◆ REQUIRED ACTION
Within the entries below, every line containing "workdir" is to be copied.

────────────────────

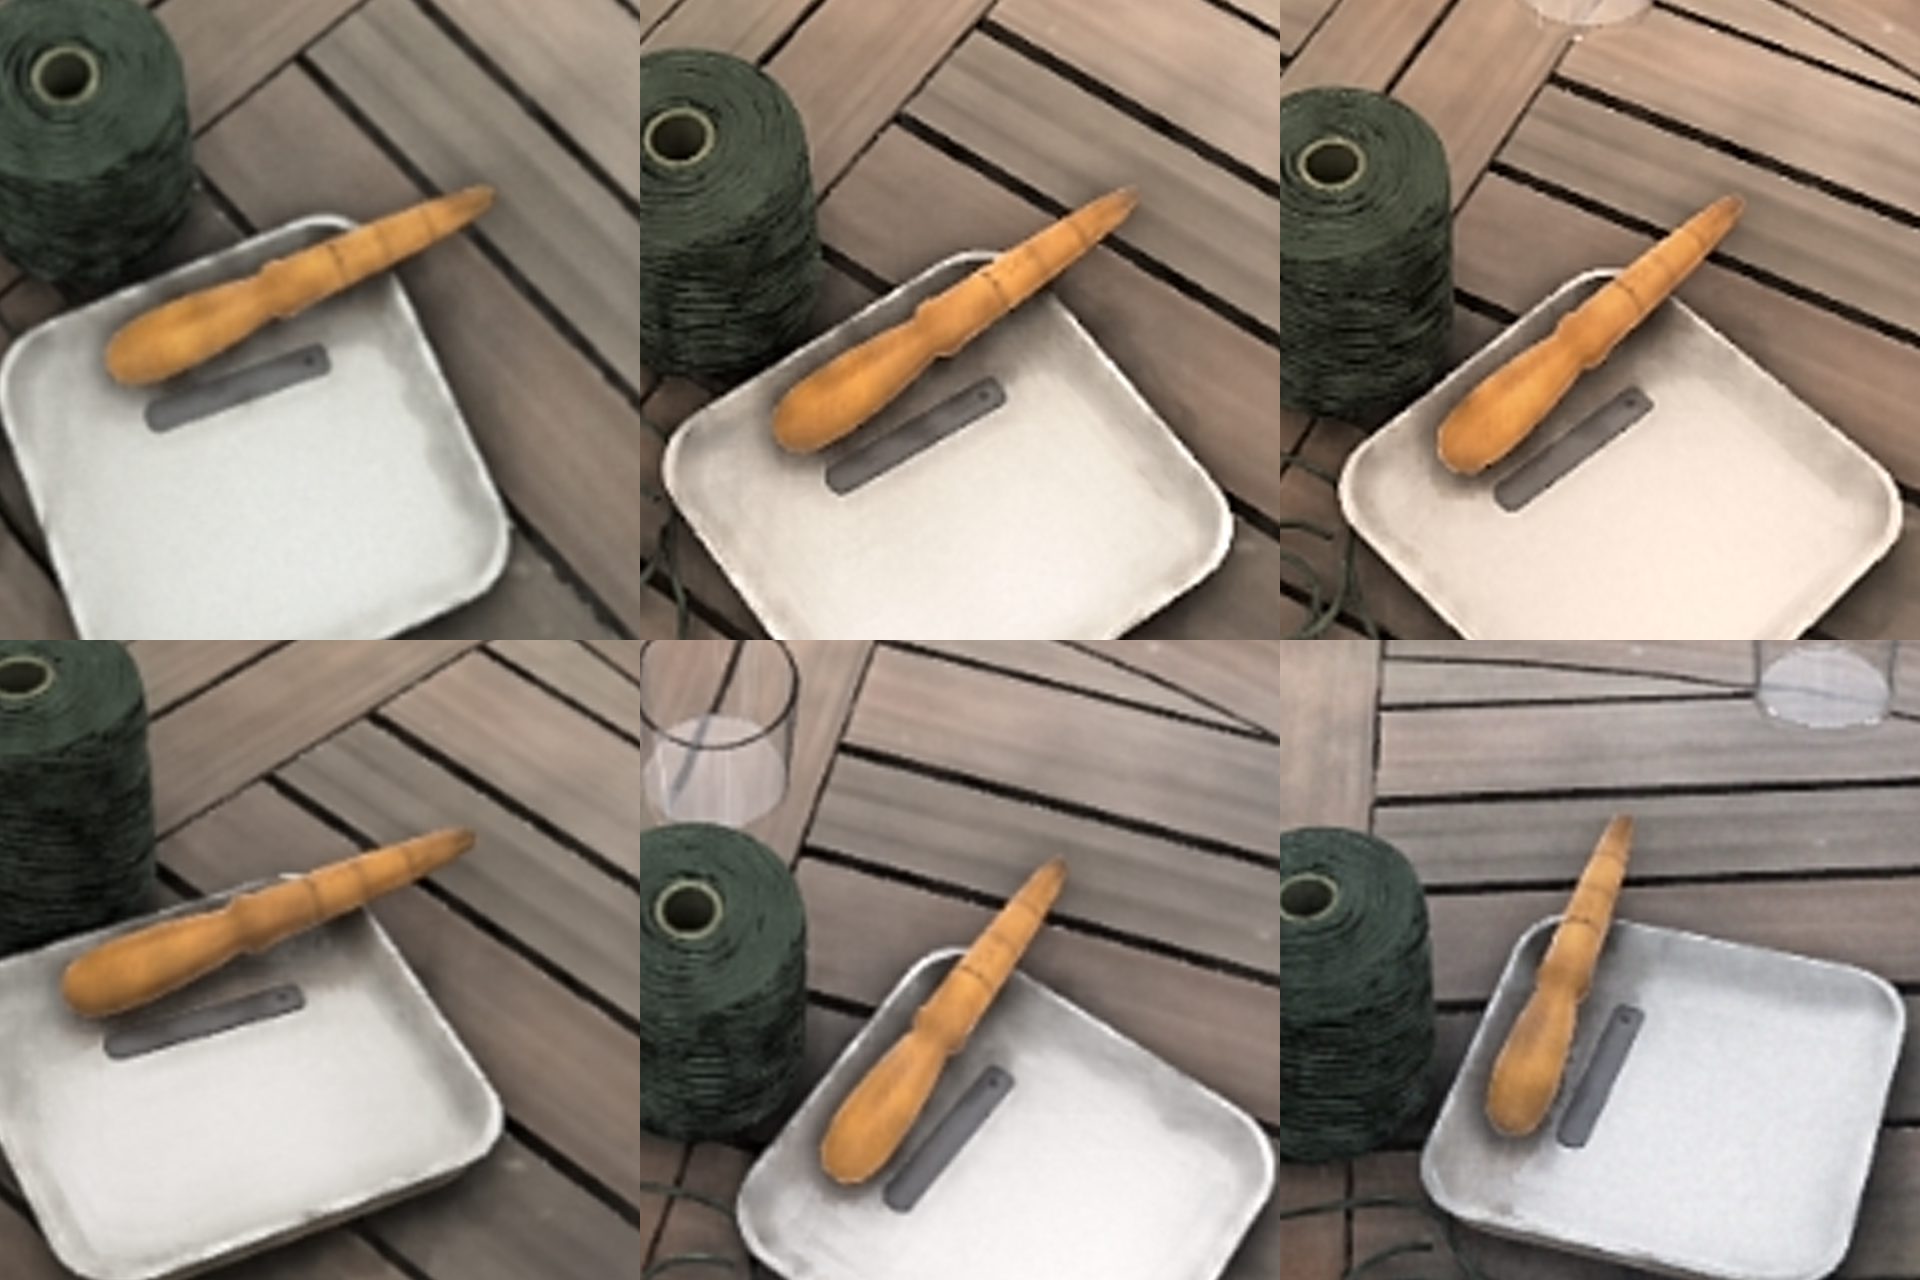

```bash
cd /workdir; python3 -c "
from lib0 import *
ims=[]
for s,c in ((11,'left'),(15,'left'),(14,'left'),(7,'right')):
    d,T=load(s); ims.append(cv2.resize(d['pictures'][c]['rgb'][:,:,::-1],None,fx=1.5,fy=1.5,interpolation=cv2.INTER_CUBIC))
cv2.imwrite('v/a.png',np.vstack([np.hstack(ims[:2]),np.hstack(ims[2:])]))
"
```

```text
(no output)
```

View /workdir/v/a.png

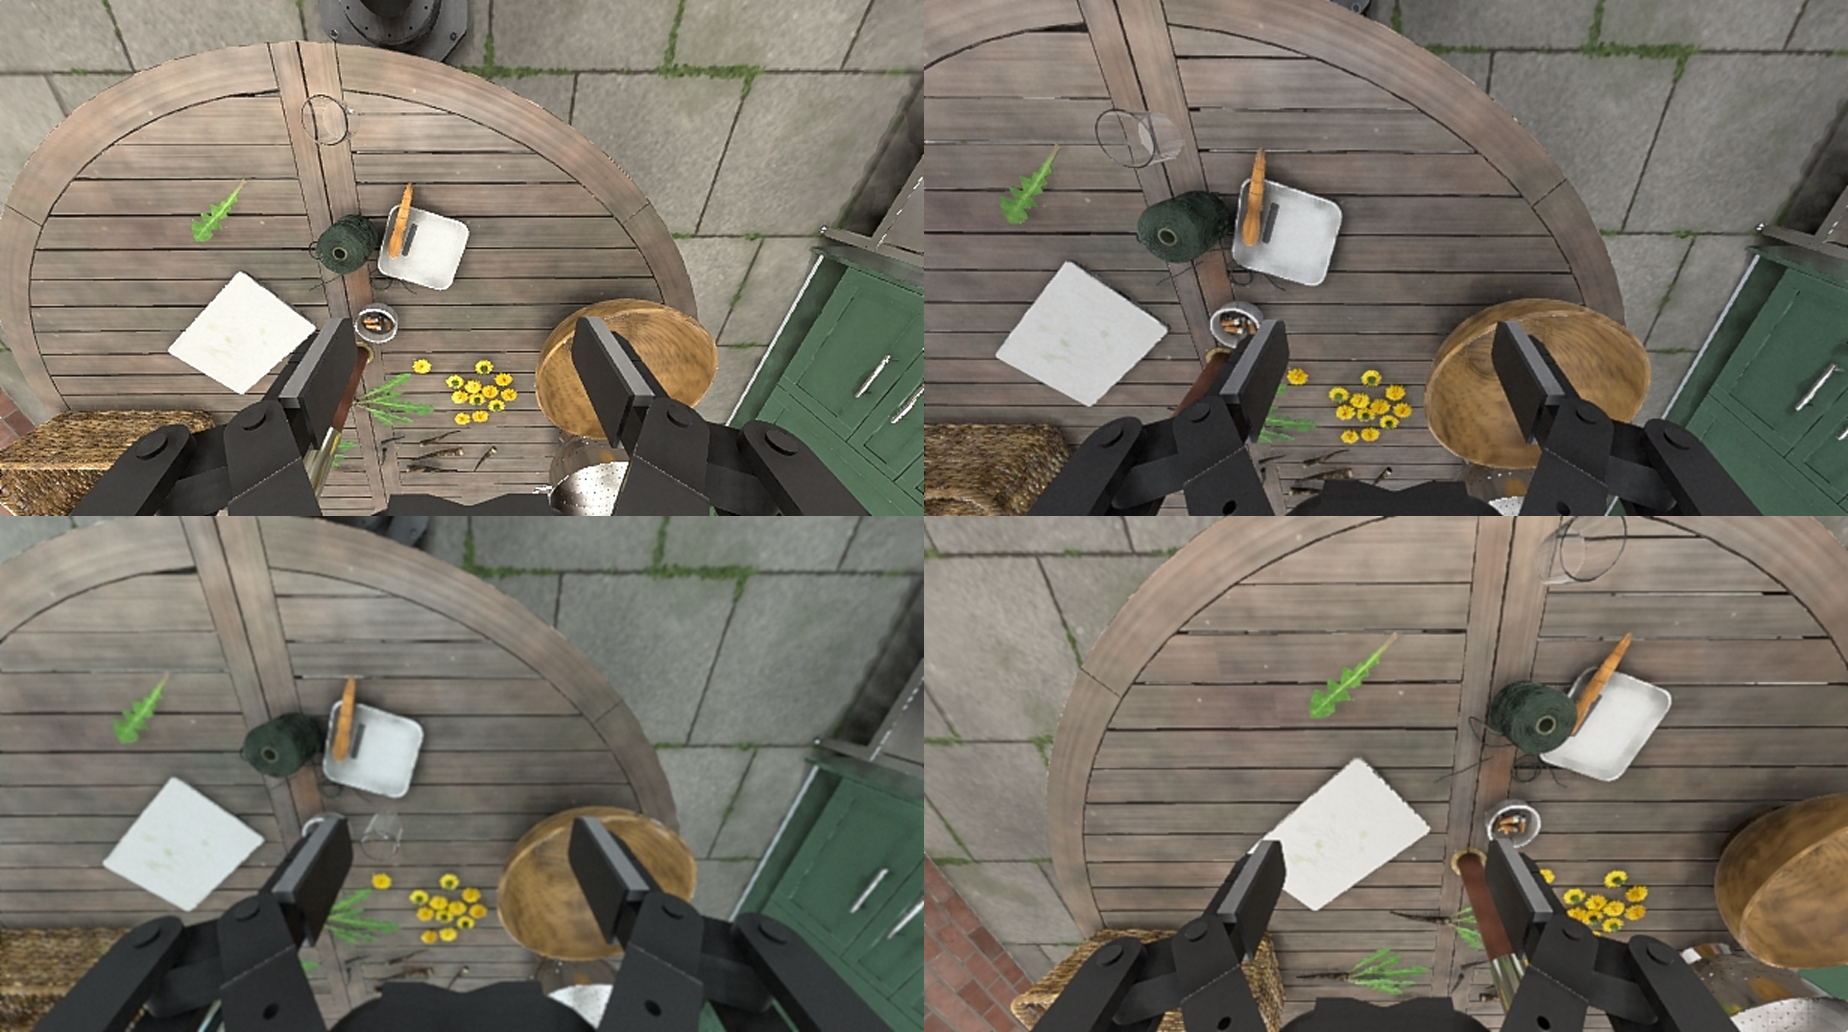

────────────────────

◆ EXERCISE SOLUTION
cd /workdir; python3 -c "
View /workdir/v/a.png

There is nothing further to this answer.